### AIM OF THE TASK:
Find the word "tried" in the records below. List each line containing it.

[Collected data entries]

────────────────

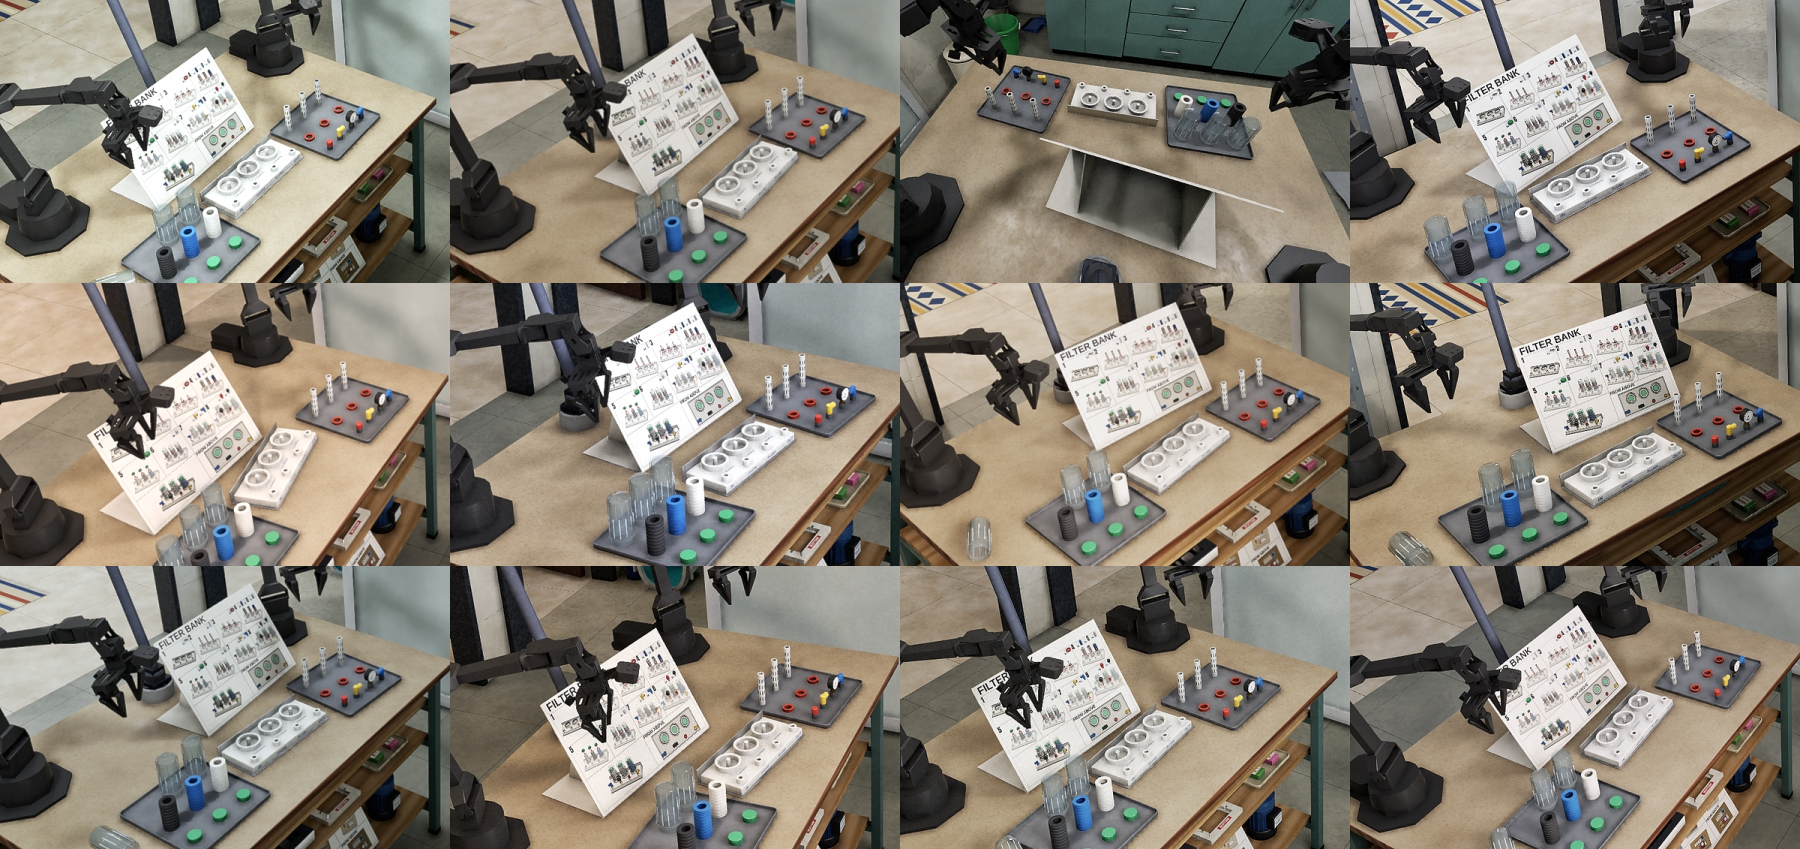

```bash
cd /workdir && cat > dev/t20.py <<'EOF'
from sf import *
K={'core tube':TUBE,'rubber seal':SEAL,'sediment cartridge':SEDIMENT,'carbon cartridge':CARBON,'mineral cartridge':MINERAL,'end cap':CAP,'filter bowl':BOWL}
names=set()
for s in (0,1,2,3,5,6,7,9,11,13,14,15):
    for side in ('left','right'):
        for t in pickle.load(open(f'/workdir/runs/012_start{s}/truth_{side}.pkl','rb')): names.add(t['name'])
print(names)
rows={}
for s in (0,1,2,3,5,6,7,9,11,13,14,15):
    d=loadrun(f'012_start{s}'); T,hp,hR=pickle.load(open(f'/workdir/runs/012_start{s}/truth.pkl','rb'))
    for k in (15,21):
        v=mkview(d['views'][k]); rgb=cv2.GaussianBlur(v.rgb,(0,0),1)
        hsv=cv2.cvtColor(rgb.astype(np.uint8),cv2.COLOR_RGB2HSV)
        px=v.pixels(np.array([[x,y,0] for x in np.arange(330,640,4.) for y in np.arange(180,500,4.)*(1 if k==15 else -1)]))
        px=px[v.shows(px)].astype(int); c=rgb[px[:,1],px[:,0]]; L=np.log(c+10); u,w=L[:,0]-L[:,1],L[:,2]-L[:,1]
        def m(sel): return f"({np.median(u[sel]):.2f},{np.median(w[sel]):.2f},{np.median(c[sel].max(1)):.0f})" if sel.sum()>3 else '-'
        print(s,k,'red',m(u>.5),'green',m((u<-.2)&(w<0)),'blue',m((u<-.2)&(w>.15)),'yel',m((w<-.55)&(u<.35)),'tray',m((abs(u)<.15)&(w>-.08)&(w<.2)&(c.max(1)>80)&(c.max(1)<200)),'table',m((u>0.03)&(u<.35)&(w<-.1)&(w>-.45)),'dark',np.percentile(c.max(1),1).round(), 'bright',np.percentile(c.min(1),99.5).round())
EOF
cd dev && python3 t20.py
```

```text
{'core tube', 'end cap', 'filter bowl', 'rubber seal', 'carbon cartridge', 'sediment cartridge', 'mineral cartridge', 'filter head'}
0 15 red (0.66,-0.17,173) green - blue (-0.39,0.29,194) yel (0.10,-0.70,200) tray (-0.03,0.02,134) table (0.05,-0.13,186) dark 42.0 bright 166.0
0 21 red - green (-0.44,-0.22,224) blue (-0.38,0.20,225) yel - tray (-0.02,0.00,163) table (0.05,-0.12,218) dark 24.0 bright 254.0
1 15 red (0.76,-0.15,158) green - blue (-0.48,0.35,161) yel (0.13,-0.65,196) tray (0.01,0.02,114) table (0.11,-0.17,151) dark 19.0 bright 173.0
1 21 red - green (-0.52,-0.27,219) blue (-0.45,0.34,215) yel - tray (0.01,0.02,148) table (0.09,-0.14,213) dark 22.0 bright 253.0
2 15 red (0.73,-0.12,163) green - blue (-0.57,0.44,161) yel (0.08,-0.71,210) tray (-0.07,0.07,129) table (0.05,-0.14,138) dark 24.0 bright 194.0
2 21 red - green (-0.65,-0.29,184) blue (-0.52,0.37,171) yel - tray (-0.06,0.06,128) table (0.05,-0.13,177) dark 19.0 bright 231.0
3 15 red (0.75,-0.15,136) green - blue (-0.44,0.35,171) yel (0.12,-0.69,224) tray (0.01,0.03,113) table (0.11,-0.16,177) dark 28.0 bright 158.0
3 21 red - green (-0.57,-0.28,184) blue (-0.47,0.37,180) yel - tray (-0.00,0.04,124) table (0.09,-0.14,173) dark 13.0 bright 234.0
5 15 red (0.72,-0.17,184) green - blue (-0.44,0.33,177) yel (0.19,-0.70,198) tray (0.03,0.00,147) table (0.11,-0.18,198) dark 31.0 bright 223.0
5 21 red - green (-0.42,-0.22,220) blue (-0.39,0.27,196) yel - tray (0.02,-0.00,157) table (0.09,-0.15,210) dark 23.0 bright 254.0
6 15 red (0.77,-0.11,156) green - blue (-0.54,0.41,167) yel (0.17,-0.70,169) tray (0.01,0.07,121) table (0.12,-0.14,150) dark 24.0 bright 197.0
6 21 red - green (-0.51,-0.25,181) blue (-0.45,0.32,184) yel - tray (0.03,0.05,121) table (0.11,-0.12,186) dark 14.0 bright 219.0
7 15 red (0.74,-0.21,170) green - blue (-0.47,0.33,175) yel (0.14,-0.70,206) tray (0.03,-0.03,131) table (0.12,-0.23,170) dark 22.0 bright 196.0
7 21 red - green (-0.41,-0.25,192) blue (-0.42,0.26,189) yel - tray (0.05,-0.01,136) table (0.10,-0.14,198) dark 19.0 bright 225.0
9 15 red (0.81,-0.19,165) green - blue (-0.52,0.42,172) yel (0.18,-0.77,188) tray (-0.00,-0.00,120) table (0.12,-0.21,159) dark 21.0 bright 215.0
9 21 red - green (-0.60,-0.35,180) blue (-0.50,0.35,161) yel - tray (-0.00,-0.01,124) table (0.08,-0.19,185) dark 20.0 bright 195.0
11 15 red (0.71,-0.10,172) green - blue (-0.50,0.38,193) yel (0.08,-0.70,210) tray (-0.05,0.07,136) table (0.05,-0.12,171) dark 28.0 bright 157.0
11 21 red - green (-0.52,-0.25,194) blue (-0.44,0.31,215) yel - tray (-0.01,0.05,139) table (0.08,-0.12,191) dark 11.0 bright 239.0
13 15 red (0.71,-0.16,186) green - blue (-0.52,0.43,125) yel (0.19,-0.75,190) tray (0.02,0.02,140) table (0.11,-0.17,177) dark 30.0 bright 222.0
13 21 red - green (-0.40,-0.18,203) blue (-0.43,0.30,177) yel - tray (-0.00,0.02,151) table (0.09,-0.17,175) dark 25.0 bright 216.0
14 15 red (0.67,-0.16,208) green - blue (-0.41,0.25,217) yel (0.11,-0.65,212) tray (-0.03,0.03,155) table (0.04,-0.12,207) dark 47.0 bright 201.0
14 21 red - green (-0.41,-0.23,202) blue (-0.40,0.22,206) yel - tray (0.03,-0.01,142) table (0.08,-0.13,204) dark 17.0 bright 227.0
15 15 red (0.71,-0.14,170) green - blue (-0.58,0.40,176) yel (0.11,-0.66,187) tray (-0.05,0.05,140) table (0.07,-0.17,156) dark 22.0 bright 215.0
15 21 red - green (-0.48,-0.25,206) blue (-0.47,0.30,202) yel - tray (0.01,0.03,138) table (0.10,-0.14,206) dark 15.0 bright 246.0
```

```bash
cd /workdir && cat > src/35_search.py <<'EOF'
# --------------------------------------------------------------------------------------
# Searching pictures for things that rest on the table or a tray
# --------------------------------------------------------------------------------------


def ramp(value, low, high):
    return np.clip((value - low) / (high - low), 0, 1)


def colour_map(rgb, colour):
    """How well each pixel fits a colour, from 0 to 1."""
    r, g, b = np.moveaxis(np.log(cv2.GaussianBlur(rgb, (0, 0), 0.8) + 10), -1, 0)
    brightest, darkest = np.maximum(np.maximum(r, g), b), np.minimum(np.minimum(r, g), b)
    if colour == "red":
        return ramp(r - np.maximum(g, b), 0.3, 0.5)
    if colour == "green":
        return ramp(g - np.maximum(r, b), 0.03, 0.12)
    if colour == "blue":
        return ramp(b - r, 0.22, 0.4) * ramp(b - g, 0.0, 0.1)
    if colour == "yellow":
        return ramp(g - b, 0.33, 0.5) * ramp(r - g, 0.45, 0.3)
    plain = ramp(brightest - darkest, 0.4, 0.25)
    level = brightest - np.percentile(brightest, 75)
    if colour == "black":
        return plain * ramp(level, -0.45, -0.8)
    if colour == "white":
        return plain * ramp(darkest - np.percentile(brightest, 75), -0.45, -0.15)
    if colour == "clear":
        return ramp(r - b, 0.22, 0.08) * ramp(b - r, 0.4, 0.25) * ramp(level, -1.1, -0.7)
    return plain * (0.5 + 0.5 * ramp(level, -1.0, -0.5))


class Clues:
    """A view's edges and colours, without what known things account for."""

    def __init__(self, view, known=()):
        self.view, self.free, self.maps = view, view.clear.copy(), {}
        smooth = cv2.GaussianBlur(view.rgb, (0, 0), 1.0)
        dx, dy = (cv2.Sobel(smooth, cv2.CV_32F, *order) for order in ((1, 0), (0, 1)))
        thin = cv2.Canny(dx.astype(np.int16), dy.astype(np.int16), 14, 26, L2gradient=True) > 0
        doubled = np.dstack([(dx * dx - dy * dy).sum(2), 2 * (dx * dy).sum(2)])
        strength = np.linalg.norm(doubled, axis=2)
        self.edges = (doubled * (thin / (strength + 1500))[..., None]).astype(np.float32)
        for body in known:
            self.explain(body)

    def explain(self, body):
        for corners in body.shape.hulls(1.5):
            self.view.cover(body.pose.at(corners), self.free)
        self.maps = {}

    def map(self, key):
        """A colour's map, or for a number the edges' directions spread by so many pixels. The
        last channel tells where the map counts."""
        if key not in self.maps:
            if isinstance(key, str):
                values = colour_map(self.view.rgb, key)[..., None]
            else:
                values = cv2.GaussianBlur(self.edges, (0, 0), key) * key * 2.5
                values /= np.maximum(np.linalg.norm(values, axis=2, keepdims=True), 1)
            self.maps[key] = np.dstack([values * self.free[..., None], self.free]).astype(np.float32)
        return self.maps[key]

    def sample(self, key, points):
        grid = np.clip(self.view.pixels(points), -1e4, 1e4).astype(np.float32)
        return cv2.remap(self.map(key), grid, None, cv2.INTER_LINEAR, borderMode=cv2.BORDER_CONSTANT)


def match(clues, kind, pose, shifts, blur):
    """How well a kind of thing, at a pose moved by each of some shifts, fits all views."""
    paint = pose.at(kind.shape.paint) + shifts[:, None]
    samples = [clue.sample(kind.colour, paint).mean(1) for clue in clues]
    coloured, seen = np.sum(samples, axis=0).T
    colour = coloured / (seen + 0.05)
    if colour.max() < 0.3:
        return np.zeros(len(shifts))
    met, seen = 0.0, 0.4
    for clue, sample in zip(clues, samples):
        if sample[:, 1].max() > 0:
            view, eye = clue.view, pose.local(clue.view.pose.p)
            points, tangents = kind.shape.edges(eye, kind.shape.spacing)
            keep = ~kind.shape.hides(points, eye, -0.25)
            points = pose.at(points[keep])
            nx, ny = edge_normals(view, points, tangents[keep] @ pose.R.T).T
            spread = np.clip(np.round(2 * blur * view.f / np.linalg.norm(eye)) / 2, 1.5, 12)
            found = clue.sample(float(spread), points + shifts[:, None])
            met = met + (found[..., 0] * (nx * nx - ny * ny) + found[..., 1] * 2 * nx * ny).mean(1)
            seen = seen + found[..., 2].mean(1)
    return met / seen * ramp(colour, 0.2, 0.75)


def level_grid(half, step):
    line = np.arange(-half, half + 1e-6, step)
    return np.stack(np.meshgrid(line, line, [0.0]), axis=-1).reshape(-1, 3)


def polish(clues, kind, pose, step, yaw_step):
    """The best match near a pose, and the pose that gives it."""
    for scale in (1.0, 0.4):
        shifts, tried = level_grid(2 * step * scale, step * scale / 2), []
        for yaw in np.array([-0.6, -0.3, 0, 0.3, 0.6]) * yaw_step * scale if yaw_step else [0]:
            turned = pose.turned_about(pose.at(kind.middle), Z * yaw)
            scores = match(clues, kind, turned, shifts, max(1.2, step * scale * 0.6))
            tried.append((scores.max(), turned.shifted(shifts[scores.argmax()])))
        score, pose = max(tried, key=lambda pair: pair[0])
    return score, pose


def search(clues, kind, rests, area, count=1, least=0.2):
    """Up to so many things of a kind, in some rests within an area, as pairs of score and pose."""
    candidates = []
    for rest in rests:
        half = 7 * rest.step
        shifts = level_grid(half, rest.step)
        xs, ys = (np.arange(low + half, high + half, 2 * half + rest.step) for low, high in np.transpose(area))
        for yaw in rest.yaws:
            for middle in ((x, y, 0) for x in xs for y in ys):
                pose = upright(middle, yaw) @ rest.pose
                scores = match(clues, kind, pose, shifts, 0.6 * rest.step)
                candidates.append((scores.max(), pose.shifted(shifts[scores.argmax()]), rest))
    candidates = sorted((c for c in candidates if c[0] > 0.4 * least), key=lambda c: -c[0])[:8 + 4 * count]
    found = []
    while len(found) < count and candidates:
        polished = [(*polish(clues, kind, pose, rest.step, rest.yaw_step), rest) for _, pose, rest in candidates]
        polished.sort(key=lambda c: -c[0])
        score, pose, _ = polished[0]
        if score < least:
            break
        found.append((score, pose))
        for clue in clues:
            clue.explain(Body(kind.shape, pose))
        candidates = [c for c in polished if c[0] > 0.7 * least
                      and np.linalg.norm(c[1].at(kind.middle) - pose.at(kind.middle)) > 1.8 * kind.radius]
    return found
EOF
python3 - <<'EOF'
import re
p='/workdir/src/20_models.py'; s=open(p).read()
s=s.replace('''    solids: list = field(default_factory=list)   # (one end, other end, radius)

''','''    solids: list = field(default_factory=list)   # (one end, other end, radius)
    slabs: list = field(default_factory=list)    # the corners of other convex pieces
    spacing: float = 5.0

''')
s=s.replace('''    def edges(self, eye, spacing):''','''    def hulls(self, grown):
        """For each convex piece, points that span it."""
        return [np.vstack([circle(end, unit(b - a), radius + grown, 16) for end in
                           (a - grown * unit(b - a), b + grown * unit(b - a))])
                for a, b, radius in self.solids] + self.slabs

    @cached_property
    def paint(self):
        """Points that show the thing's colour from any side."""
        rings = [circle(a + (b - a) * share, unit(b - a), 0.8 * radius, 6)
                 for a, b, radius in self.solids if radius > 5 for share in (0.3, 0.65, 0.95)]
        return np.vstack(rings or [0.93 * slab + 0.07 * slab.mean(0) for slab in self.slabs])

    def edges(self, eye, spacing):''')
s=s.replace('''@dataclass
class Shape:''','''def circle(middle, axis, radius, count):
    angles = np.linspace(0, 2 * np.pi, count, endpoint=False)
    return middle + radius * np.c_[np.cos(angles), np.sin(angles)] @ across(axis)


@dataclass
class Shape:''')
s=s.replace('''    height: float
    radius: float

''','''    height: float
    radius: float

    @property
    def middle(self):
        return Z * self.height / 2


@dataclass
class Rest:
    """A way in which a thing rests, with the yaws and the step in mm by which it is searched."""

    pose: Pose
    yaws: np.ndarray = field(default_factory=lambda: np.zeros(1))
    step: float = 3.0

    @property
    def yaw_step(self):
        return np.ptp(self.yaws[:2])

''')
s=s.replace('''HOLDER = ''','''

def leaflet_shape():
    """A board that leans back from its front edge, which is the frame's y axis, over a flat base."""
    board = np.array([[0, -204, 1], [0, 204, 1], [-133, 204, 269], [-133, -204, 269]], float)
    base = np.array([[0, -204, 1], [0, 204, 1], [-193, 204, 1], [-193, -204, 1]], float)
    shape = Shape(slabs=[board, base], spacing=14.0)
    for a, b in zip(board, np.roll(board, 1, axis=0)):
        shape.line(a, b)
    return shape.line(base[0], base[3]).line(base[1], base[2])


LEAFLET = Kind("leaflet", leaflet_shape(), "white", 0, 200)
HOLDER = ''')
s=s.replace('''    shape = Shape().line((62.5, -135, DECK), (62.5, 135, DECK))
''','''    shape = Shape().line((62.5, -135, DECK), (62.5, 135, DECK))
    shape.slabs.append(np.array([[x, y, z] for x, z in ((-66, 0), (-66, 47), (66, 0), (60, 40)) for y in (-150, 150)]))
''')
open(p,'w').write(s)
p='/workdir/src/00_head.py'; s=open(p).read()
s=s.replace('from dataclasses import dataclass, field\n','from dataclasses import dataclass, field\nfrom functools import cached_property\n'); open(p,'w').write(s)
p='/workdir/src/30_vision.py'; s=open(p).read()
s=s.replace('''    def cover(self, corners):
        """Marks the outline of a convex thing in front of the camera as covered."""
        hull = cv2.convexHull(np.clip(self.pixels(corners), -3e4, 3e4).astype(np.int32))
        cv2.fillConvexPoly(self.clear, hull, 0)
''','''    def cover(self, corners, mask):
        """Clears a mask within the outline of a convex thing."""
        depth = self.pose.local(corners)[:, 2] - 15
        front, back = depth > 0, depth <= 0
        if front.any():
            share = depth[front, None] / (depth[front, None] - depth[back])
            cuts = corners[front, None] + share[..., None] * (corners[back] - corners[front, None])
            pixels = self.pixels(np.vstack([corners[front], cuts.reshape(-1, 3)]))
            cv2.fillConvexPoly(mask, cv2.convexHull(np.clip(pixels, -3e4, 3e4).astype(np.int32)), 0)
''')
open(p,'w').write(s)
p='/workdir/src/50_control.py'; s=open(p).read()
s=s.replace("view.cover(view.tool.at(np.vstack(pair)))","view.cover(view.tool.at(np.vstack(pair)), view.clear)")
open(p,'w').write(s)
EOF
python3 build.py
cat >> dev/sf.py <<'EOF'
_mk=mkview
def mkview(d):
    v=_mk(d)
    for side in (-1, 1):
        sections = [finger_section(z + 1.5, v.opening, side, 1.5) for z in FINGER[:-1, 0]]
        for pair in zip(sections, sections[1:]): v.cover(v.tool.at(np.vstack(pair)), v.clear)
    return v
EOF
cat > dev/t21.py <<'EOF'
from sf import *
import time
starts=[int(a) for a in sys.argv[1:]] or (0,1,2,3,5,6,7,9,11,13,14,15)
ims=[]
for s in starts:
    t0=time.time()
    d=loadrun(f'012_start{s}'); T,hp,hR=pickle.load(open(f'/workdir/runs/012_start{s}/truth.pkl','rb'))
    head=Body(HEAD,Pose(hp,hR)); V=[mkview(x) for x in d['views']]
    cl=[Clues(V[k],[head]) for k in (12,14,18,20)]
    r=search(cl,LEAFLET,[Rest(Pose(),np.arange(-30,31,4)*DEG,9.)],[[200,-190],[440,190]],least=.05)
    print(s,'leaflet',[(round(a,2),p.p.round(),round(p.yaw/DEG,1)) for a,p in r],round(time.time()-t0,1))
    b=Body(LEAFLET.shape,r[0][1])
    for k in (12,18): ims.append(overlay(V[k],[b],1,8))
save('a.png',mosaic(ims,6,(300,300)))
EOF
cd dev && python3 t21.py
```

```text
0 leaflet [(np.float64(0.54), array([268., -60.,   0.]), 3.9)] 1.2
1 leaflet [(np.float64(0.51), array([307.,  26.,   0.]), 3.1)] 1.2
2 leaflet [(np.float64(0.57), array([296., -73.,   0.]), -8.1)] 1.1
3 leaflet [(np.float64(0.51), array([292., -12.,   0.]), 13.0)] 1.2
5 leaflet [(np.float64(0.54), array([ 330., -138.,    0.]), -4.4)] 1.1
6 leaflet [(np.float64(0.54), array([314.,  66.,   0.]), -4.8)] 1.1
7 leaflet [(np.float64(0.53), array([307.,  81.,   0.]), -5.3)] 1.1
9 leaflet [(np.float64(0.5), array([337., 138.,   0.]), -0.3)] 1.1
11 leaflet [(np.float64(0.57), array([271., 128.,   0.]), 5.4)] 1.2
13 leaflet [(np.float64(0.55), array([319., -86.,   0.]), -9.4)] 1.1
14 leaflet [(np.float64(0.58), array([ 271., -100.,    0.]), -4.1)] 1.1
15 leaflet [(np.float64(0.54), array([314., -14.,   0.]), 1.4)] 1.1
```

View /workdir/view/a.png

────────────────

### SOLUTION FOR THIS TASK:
        shifts, tried = level_grid(2 * step * scale, step * scale / 2), []
            tried.append((scores.max(), turned.shifted(shifts[scores.argmax()])))
        score, pose = max(tried, key=lambda pair: pair[0])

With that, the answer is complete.